Senza cercare di far dire all’autrice ciò che non dice, si può ritrovare un’impostazione analoga nelle pagine iniziali di un importante esordio critico in volume quale è La poesia italiana del Novecento. Il canone e le interpretazioni (Carocci, 2015) di Claudia Crocco, dove il “tentativo di ricostruire il canone della poesia del Novecento nei suoi momenti di formazione principali, identificandoli a partire dal dibattito critico (antologie, riviste, saggi, storie della letteratura, inchieste di sociologia della letteratura)” fonda il compito accademico, para-manualistico (assegnando un’accezione positiva, sia critica che pedagogica, a questa duttilità), dell’autrice. Questo, nella convinzione che “[u]na ricostruzione di questo tipo può essere utile per discutere il senso dell’attività storiografica nel presente, ma soprattutto per strappare la poesia sia alla disgregazione e alla identificazione con ciò che non può essere affrontato da un punto di vista critico, sia all’analisi come puro fatto formale proposta da alcune storiografie recenti” (2015, p. 21).

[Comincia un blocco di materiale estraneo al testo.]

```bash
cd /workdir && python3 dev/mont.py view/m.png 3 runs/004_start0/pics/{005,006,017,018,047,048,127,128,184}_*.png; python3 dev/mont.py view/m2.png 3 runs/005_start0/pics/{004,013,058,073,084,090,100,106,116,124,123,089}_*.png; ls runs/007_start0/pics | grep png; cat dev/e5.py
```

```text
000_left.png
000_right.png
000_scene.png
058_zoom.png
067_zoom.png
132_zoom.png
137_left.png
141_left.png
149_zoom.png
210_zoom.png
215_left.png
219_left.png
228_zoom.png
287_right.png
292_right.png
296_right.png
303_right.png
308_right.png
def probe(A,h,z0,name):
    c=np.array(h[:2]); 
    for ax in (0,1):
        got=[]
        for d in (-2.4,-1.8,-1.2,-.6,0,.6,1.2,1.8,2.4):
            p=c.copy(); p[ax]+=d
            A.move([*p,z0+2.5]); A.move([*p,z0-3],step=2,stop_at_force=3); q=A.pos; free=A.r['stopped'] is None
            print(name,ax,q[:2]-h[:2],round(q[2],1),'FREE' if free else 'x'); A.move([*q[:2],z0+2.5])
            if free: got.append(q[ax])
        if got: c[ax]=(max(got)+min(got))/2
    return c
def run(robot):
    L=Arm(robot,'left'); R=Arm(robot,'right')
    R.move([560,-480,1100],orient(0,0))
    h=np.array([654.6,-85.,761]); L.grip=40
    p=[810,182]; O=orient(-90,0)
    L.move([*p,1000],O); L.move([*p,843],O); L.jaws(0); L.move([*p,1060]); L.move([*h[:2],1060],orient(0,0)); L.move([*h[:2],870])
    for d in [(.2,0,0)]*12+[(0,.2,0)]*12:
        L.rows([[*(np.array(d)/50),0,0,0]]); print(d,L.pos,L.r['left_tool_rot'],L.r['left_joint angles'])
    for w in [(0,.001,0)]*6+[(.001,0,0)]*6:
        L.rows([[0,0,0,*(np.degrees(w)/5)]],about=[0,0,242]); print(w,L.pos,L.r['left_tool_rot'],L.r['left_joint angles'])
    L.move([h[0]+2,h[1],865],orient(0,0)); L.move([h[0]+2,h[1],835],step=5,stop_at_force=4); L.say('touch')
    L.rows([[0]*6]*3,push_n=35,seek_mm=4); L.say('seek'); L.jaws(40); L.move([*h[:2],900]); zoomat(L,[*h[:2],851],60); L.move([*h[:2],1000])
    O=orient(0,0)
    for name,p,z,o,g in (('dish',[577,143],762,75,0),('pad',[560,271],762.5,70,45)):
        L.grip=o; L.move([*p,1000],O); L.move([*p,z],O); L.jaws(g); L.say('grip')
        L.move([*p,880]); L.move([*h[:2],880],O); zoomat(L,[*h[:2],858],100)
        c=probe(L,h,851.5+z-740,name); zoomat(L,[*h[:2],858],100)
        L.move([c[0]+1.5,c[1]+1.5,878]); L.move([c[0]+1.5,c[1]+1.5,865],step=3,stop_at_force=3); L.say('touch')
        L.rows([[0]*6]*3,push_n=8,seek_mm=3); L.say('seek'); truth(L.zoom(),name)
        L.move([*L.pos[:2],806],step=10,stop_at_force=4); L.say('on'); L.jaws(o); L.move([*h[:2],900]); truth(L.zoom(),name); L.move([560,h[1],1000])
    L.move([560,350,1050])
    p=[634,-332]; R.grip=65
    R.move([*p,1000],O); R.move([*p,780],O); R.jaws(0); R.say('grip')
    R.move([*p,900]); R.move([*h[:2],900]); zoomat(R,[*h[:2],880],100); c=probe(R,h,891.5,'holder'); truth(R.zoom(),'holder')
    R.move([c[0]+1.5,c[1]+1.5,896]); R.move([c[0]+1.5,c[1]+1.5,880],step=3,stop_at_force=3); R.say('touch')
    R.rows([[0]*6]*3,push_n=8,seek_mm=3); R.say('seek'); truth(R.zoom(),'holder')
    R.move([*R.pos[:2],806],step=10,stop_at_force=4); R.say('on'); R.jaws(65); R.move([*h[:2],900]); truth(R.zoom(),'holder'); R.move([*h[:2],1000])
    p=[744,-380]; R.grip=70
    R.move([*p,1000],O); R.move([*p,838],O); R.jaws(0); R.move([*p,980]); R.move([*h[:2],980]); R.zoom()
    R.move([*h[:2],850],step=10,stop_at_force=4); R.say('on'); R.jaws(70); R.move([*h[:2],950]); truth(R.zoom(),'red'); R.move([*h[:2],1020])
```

Spendendo parole più facili e concrete, cosa vuol dire tutto questo, nel recente libro di Claudia Crocco? Vuol dire ripercorrere il Novecento poetico italiano, indagandone a fondo, talora rivoltandone, i modi e i tempi della pratica critica e della narrazione storiografica. Non si tratta di un lavoro meramente compilativo, in quanto ne nascono domande nuove: almeno due, tra le tante, sono esplicitate dall’autrice e vale la pena di riprenderle anche in questa sede.

Esistono interpretazioni non ancora debitamente valorizzate nella storia della poesia italiana del Novecento?

Crocco risponde positivamente: sulla scorta di alcuni altri critici – a partire dal Guido Mazzoni di Forma e solitudine (2002) e dei saggi successivi – l’autrice propone, ad esempio, di tornare a guardare alla categoria di “modernismo”. Nell’analisi di Crocco, ciò non significa tanto aprire la prospettiva critica verso la dimensione forzosamente transnazionale e/o diffusiva del fenomeno – che è soltanto una delle possibili strade che si possono prendere, parlando di “modernismo” – quanto di ri-significare categorie (e concrezioni concettuali) che, pur partendo da una matrice variamente modernista, occultano o manipolano questa loro filiazione e affiliazione, dal “crepuscolarismo” di inizio Novecento – categoria ridiscussa nel saggio di Silvia Morotti vincitore del I Premio per la Critica IRLP – al postmodernismo.

In quest’ultimo caso, Crocco preferisce la dizione di “tardomoderno”, elaborata da Fredric Jameson in Postmodernism, or the Cultural Logic of Late Capitalism (1991), identificandovi tre svolte sostanziali rispetto al “campo”, la “tradizione” e il “ruolo del poeta” (2015, p. 156), che si trovano in qualche modo preconizzate, secondo l’autrice, da Il pubblico della poesia (1975) di Berardinelli e Cordelli. Tali fenomeni, pertinenti in primo luogo alla sociologia della letteratura, riguardano l’allargamento del campo poetico, critico e editoriale, la moltiplicazione e frammentazione delle tradizioni di riferimento e il decentramento del soggetto, che è connesso, in primo luogo, alla perdita di riconoscimento dell’autore. Secondo Crocco, e in modo piuttosto lapidario, ciò induce “il poeta” a considerare “la scrittura un fatto privato e svincolato da qualsiasi sguardo collettivo” (2015, p. 160).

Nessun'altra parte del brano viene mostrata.